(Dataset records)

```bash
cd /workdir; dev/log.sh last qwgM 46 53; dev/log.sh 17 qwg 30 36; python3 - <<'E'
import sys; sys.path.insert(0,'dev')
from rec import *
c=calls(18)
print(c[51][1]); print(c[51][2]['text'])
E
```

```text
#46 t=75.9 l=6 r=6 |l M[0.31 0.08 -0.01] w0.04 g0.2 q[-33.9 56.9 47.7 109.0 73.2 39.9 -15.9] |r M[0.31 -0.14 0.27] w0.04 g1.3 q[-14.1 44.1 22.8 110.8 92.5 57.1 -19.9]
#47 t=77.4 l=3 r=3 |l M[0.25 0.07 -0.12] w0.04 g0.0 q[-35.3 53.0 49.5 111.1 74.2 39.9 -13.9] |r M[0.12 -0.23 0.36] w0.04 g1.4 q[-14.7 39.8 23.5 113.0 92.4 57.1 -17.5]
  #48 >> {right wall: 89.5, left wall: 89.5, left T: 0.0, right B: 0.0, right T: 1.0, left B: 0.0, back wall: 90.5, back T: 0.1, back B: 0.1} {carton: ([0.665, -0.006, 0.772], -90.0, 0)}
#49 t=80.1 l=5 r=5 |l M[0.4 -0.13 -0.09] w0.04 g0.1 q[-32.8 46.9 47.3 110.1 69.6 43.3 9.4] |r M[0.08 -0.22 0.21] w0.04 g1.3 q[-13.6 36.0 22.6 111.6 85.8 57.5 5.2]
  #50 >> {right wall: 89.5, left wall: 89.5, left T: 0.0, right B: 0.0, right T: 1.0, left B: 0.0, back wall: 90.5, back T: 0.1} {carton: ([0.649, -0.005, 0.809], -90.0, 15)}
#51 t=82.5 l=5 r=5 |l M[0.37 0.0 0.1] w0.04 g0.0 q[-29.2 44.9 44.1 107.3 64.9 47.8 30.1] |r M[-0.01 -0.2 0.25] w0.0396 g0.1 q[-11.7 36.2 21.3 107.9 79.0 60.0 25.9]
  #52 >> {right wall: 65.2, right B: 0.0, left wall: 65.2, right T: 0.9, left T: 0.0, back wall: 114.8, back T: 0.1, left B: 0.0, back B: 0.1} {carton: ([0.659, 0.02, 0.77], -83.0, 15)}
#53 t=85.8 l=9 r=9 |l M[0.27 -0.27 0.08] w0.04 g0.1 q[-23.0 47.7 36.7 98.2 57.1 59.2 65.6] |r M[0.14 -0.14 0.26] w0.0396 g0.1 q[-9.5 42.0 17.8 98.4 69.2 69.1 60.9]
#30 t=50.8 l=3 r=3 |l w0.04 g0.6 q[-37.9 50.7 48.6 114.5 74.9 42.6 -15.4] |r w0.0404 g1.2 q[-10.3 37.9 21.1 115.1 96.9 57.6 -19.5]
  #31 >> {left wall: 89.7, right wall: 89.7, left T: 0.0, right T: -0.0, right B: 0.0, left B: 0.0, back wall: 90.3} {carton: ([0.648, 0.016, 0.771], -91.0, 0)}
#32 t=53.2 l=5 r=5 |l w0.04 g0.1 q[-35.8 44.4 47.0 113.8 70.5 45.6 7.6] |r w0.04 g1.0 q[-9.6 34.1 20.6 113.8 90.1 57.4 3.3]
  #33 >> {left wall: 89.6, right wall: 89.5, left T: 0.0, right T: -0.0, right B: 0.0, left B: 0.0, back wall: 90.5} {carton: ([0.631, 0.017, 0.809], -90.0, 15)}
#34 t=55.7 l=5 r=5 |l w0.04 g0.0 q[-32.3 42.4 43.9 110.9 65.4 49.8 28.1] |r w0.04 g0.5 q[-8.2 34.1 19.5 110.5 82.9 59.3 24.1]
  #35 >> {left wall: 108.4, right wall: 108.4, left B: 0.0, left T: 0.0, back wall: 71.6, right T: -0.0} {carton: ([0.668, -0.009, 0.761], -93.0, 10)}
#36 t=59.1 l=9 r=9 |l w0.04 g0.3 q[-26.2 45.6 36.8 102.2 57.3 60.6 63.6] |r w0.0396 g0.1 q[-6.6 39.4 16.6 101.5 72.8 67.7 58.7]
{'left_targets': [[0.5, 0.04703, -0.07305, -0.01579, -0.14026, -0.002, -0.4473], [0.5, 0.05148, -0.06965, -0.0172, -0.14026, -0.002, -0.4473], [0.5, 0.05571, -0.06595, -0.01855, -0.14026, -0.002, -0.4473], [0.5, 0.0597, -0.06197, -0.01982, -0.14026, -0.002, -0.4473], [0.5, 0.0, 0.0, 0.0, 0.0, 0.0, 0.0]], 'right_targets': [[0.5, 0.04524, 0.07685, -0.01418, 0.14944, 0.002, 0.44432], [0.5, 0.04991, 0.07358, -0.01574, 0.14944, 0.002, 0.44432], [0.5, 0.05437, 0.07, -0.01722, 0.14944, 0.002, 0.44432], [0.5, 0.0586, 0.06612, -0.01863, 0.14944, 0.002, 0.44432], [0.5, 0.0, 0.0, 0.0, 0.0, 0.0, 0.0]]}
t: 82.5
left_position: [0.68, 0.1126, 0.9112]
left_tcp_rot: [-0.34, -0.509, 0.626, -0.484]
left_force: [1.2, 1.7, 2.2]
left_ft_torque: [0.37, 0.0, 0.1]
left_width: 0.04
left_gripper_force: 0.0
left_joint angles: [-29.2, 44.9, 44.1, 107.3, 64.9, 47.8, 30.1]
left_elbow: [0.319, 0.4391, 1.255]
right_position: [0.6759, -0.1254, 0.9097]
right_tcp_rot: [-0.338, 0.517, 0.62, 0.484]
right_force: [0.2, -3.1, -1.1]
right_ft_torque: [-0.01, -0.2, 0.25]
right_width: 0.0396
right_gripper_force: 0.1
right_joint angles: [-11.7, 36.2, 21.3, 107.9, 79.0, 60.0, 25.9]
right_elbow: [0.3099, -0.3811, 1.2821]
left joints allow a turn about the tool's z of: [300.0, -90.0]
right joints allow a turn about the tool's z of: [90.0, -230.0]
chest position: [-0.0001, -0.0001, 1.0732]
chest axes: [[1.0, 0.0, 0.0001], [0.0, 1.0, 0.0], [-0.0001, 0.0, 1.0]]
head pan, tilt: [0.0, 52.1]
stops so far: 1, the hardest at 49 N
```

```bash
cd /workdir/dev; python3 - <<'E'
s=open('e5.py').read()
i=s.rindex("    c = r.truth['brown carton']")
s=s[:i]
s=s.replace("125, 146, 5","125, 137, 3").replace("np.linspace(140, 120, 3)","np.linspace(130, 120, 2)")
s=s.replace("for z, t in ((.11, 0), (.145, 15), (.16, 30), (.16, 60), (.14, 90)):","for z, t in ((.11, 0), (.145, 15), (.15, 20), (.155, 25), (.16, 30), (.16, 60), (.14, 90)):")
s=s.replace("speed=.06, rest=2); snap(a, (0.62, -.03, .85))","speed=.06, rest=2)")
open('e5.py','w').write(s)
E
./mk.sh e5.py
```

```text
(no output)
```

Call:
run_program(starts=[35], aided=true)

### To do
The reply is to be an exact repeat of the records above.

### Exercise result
```bash
cd /workdir; dev/log.sh last qwgM 46 53; dev/log.sh 17 qwg 30 36; python3 - <<'E'
import sys; sys.path.insert(0,'dev')
from rec import *
c=calls(18)
print(c[51][1]); print(c[51][2]['text'])
E
```

```text
#46 t=75.9 l=6 r=6 |l M[0.31 0.08 -0.01] w0.04 g0.2 q[-33.9 56.9 47.7 109.0 73.2 39.9 -15.9] |r M[0.31 -0.14 0.27] w0.04 g1.3 q[-14.1 44.1 22.8 110.8 92.5 57.1 -19.9]
#47 t=77.4 l=3 r=3 |l M[0.25 0.07 -0.12] w0.04 g0.0 q[-35.3 53.0 49.5 111.1 74.2 39.9 -13.9] |r M[0.12 -0.23 0.36] w0.04 g1.4 q[-14.7 39.8 23.5 113.0 92.4 57.1 -17.5]
  #48 >> {right wall: 89.5, left wall: 89.5, left T: 0.0, right B: 0.0, right T: 1.0, left B: 0.0, back wall: 90.5, back T: 0.1, back B: 0.1} {carton: ([0.665, -0.006, 0.772], -90.0, 0)}
#49 t=80.1 l=5 r=5 |l M[0.4 -0.13 -0.09] w0.04 g0.1 q[-32.8 46.9 47.3 110.1 69.6 43.3 9.4] |r M[0.08 -0.22 0.21] w0.04 g1.3 q[-13.6 36.0 22.6 111.6 85.8 57.5 5.2]
  #50 >> {right wall: 89.5, left wall: 89.5, left T: 0.0, right B: 0.0, right T: 1.0, left B: 0.0, back wall: 90.5, back T: 0.1} {carton: ([0.649, -0.005, 0.809], -90.0, 15)}
#51 t=82.5 l=5 r=5 |l M[0.37 0.0 0.1] w0.04 g0.0 q[-29.2 44.9 44.1 107.3 64.9 47.8 30.1] |r M[-0.01 -0.2 0.25] w0.0396 g0.1 q[-11.7 36.2 21.3 107.9 79.0 60.0 25.9]
  #52 >> {right wall: 65.2, right B: 0.0, left wall: 65.2, right T: 0.9, left T: 0.0, back wall: 114.8, back T: 0.1, left B: 0.0, back B: 0.1} {carton: ([0.659, 0.02, 0.77], -83.0, 15)}
#53 t=85.8 l=9 r=9 |l M[0.27 -0.27 0.08] w0.04 g0.1 q[-23.0 47.7 36.7 98.2 57.1 59.2 65.6] |r M[0.14 -0.14 0.26] w0.0396 g0.1 q[-9.5 42.0 17.8 98.4 69.2 69.1 60.9]
#30 t=50.8 l=3 r=3 |l w0.04 g0.6 q[-37.9 50.7 48.6 114.5 74.9 42.6 -15.4] |r w0.0404 g1.2 q[-10.3 37.9 21.1 115.1 96.9 57.6 -19.5]
  #31 >> {left wall: 89.7, right wall: 89.7, left T: 0.0, right T: -0.0, right B: 0.0, left B: 0.0, back wall: 90.3} {carton: ([0.648, 0.016, 0.771], -91.0, 0)}
#32 t=53.2 l=5 r=5 |l w0.04 g0.1 q[-35.8 44.4 47.0 113.8 70.5 45.6 7.6] |r w0.04 g1.0 q[-9.6 34.1 20.6 113.8 90.1 57.4 3.3]
  #33 >> {left wall: 89.6, right wall: 89.5, left T: 0.0, right T: -0.0, right B: 0.0, left B: 0.0, back wall: 90.5} {carton: ([0.631, 0.017, 0.809], -90.0, 15)}
#34 t=55.7 l=5 r=5 |l w0.04 g0.0 q[-32.3 42.4 43.9 110.9 65.4 49.8 28.1] |r w0.04 g0.5 q[-8.2 34.1 19.5 110.5 82.9 59.3 24.1]
  #35 >> {left wall: 108.4, right wall: 108.4, left B: 0.0, left T: 0.0, back wall: 71.6, right T: -0.0} {carton: ([0.668, -0.009, 0.761], -93.0, 10)}
#36 t=59.1 l=9 r=9 |l w0.04 g0.3 q[-26.2 45.6 36.8 102.2 57.3 60.6 63.6] |r w0.0396 g0.1 q[-6.6 39.4 16.6 101.5 72.8 67.7 58.7]
{'left_targets': [[0.5, 0.04703, -0.07305, -0.01579, -0.14026, -0.002, -0.4473], [0.5, 0.05148, -0.06965, -0.0172, -0.14026, -0.002, -0.4473], [0.5, 0.05571, -0.06595, -0.01855, -0.14026, -0.002, -0.4473], [0.5, 0.0597, -0.06197, -0.01982, -0.14026, -0.002, -0.4473], [0.5, 0.0, 0.0, 0.0, 0.0, 0.0, 0.0]], 'right_targets': [[0.5, 0.04524, 0.07685, -0.01418, 0.14944, 0.002, 0.44432], [0.5, 0.04991, 0.07358, -0.01574, 0.14944, 0.002, 0.44432], [0.5, 0.05437, 0.07, -0.01722, 0.14944, 0.002, 0.44432], [0.5, 0.0586, 0.06612, -0.01863, 0.14944, 0.002, 0.44432], [0.5, 0.0, 0.0, 0.0, 0.0, 0.0, 0.0]]}
t: 82.5
left_position: [0.68, 0.1126, 0.9112]
left_tcp_rot: [-0.34, -0.509, 0.626, -0.484]
left_force: [1.2, 1.7, 2.2]
left_ft_torque: [0.37, 0.0, 0.1]
left_width: 0.04
left_gripper_force: 0.0
left_joint angles: [-29.2, 44.9, 44.1, 107.3, 64.9, 47.8, 30.1]
left_elbow: [0.319, 0.4391, 1.255]
right_position: [0.6759, -0.1254, 0.9097]
right_tcp_rot: [-0.338, 0.517, 0.62, 0.484]
right_force: [0.2, -3.1, -1.1]
right_ft_torque: [-0.01, -0.2, 0.25]
right_width: 0.0396
right_gripper_force: 0.1
right_joint angles: [-11.7, 36.2, 21.3, 107.9, 79.0, 60.0, 25.9]
right_elbow: [0.3099, -0.3811, 1.2821]
left joints allow a turn about the tool's z of: [300.0, -90.0]
right joints allow a turn about the tool's z of: [90.0, -230.0]
chest position: [-0.0001, -0.0001, 1.0732]
chest axes: [[1.0, 0.0, 0.0001], [0.0, 1.0, 0.0], [-0.0001, 0.0, 1.0]]
head pan, tilt: [0.0, 52.1]
stops so far: 1, the hardest at 49 N
```

```bash
cd /workdir/dev; python3 - <<'E'
s=open('e5.py').read()
i=s.rindex("    c = r.truth['brown carton']")
s=s[:i]
s=s.replace("125, 146, 5","125, 137, 3").replace("np.linspace(140, 120, 3)","np.linspace(130, 120, 2)")
s=s.replace("for z, t in ((.11, 0), (.145, 15), (.16, 30), (.16, 60), (.14, 90)):","for z, t in ((.11, 0), (.145, 15), (.15, 20), (.155, 25), (.16, 30), (.16, 60), (.14, 90)):")
s=s.replace("speed=.06, rest=2); snap(a, (0.62, -.03, .85))","speed=.06, rest=2)")
open('e5.py','w').write(s)
E
./mk.sh e5.py
```

```text
(no output)
```

Call:
run_program(starts=[35], aided=true)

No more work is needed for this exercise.